But if it looks that the paper catalog isn't used, maybe you've picked
all the details for the paper yourself, so the finish, and the weight, and the
size, and all these different things that the paper catalogue automates for you. If
you've picked all these different things and the paper type you selected, which is
usually like coated, or uncoated, or plain, or heavy white, can be used to select the
profile, if we've assigned that on the Fiery and Command WorkStation. So that's
the second of the best way where we automatically pick the output profile
based on the media type. If we find there's no profile on the paper
catalog, and there's no profile assigned to the media type in the device center
of Command WorkStation, then we're going to use the default color profile for the
server. And finally, if all the way back up here at the start if I don't set use
media to find profiles, then I'll see or I'll get the exact profile I picked. So
again, the recommended setting is to use job defined settings, use the paper
catalog to match all the profiles to the paper that you want to print on. Remember
that if you create your output profiles using Fiery Color Profiler Suite, in the
course of making a profile in the printer profiler, or the Express profiler,
we automatically assign the profile of the paper catalog entry you selected
when creating the calibration in profile. The next thing that we see is that the
calibration set, which is used with the output profile for this particular paper,
is linked to that output profile. So when I pick the output profile, to use job
defined settings, I immediately see the calibration for the way the job is set
up. In this case, for the way the paper catalog entry is assigned to this job
over in the media section, rather than the color section. When I talk about
input spaces, the first one I want to talk about is RGB.
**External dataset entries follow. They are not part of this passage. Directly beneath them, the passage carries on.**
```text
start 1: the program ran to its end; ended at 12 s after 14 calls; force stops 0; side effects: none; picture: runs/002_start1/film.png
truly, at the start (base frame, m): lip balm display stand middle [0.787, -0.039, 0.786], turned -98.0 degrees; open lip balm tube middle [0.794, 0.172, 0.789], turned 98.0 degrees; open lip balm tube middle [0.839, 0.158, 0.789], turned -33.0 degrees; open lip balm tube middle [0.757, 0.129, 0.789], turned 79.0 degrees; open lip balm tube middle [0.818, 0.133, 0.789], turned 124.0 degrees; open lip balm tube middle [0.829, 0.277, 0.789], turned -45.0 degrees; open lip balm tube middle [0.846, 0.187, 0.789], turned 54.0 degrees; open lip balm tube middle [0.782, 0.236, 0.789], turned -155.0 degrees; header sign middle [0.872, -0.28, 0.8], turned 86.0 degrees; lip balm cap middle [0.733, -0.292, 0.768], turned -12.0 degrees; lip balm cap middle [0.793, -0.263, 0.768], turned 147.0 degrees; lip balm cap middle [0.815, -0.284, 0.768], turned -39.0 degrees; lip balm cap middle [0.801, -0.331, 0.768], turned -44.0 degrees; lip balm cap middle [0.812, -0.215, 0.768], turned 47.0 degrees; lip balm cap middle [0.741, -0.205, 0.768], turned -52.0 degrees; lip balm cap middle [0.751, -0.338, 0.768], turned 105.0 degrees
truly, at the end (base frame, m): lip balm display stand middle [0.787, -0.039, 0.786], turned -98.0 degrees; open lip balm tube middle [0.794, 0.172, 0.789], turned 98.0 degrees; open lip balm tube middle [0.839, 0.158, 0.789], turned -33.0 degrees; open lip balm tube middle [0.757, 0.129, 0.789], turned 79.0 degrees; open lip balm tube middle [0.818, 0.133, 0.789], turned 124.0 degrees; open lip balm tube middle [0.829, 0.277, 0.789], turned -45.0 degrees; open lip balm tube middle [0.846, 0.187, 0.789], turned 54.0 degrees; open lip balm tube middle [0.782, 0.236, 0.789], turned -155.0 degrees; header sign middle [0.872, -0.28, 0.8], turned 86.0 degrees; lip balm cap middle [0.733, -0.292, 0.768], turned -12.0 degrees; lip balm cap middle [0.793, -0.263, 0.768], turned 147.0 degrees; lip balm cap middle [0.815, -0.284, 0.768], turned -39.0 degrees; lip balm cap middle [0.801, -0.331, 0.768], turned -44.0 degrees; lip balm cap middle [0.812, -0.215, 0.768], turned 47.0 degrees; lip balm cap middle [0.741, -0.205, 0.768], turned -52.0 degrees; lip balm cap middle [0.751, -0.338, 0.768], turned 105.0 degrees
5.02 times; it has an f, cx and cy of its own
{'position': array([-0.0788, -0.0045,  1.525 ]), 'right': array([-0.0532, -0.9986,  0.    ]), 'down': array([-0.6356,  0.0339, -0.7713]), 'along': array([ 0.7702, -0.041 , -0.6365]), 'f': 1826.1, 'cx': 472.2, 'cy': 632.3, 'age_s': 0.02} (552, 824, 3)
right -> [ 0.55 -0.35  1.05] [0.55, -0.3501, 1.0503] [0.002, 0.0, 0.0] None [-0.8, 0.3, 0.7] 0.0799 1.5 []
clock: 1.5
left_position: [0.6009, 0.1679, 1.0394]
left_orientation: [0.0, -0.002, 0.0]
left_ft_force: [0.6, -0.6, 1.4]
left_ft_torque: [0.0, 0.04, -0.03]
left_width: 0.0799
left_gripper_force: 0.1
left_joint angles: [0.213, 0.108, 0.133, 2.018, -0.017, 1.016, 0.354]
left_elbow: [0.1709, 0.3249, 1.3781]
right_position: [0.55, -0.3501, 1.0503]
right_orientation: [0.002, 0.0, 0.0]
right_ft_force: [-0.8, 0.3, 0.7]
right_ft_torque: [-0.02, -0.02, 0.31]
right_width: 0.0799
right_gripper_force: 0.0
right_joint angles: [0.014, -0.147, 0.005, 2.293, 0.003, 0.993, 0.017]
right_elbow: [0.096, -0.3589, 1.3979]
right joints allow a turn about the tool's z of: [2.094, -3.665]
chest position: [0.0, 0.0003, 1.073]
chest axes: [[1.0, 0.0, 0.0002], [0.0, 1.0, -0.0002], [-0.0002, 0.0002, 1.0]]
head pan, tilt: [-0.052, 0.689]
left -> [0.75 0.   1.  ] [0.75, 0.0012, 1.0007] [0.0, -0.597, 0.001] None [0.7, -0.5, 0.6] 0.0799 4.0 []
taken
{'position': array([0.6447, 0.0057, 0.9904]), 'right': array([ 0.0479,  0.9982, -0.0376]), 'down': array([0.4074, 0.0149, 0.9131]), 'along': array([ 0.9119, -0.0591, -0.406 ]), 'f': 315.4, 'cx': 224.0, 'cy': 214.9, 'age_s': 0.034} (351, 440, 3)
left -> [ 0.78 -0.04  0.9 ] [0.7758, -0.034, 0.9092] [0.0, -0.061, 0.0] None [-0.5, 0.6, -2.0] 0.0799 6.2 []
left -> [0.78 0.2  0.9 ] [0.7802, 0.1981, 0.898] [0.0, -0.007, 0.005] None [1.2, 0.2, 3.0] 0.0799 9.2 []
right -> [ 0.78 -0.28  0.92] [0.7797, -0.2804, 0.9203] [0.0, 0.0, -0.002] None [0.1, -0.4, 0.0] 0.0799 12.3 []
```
There're really two ways that RGB can exist in your PDF for your PostScript
file. It can be device dependent, meaning it doesn't have any color definition or
ICC profile assigned to it. Or it can be device independent, meaning that it does
have a color space or an ICC profile
associated with it. So if I have a file coming in that is
RGB, and I set this first color input control here, at the left to SRGB,
then that SRGB profile is going to be used for every RGB objects in my job. The
next thing I can set is I can set to use embedded profiles for RGB. If I set use
embedded RGB profile, you'll see that this RGB in the file actually has an embedded
profile of Adobe RGB. When I set use embedded, then that will get applied. This
is the best practice for RGB files, which typically come from digital cameras, and
other workflows that accurately assign the source profile. So for a best
practice, we recommend that you say use RGB embedded profiles. The RGB source,
generally we recommend you set to SRGB which will configure your Fiery to do
the best printing with office jobs, you might choose to set this
to something like Adobe RGB, if you're in a closed workflow and you know that all
the designers are using that color space. But in any event, Adobe Photoshop, and
Illustrator, and InDesign, on these other applications, Acrobat, will typically
today automatically embed the profiles in RGB. So if you just set this use
embedded, then that RGB source is really only used by office documents, which
don't have embedded profiles and those are ubiquitously SRGB. For CMYK this
works the same way. I pick a specific default profile here, like PSO coded, and
that will be assigned to all my CMYK data. So the next thing we can set is: use
CMYK embedded profiles. This will call the embedded profile, such as the GRACOL
profile that you see embedded in the CMYK to be used. In general, we recommend
that the use embedded CMYK profiles be left off, for best practices. The reason
is, CMYK in a shop is typically all from the same source. Typically all from the
same country or the same set of customers. Some shops, traditional shops,
do special things with CMYK, such as stripping out the profiles.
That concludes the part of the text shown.